Walk on the wild side. Camminare sul lato selvaggio; non correre, non scappare, proprio camminare, con quella cadenza un po’ sfrontata e un po’ annoiata di chi conosce bene la strada e non ha intenzione di scusarsi per dove sta andando.
Me la sono ritrovata in testa dopo una seduta. Una di quelle sedute in cui succede qualcosa di imprevisto, non di drammatico, per carità, ma di vivo, di inaspettatamente reale.
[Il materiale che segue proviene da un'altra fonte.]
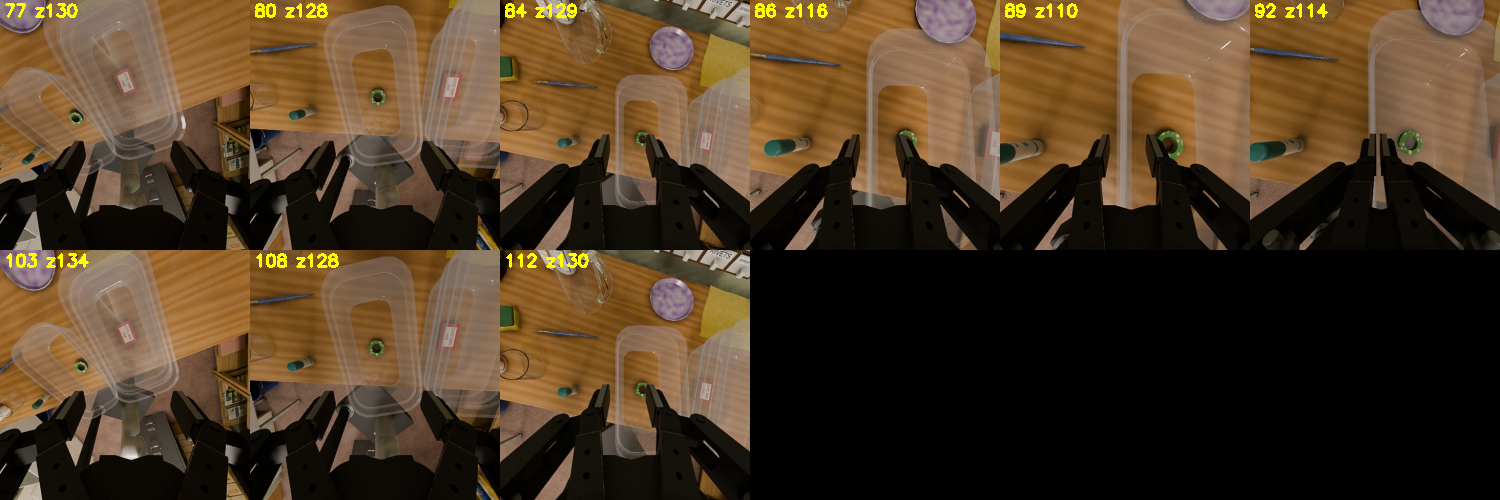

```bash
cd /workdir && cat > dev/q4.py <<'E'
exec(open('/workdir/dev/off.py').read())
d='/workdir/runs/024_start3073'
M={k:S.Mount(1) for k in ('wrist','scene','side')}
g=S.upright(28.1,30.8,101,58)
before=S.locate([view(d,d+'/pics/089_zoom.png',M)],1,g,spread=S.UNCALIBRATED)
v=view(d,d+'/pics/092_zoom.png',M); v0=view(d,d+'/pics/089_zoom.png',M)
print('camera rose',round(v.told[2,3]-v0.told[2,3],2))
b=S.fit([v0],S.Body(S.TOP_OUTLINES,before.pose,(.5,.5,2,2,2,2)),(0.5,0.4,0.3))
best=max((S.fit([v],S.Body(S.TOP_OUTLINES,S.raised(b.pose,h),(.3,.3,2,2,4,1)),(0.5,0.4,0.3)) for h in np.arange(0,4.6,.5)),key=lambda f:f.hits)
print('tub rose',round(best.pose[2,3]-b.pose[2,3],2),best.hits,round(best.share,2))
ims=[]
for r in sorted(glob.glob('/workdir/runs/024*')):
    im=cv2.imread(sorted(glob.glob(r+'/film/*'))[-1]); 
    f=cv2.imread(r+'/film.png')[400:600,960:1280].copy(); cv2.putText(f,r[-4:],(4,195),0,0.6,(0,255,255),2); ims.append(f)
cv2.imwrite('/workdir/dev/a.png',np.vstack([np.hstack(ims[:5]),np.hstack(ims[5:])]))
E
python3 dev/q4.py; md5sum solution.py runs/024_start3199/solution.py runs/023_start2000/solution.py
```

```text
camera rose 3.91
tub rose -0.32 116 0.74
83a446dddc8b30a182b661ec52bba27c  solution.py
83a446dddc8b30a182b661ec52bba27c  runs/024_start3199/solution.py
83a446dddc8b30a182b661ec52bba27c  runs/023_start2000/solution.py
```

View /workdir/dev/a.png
Una di quelle volte in cui senti che si è aperta una porta che stava lì da sempre, solo che nessuno aveva ancora provato a girare la maniglia.
Non ti racconterò i dettagli, ovviamente ma posso dirti l’essenza, perché l’essenza appartiene a molte di noi, non solo a lei.
Stavo parlando con una donna adulta, posata, molto attenta a scegliere le parole giuste, e a un certo punto è arrivata una crepa — piccola, quasi impercettibile — nella compostezza. Da quella crepa è uscita fuori una voce diversa: più bassa, più graffiante, quasi sorpresa di esistere ancora.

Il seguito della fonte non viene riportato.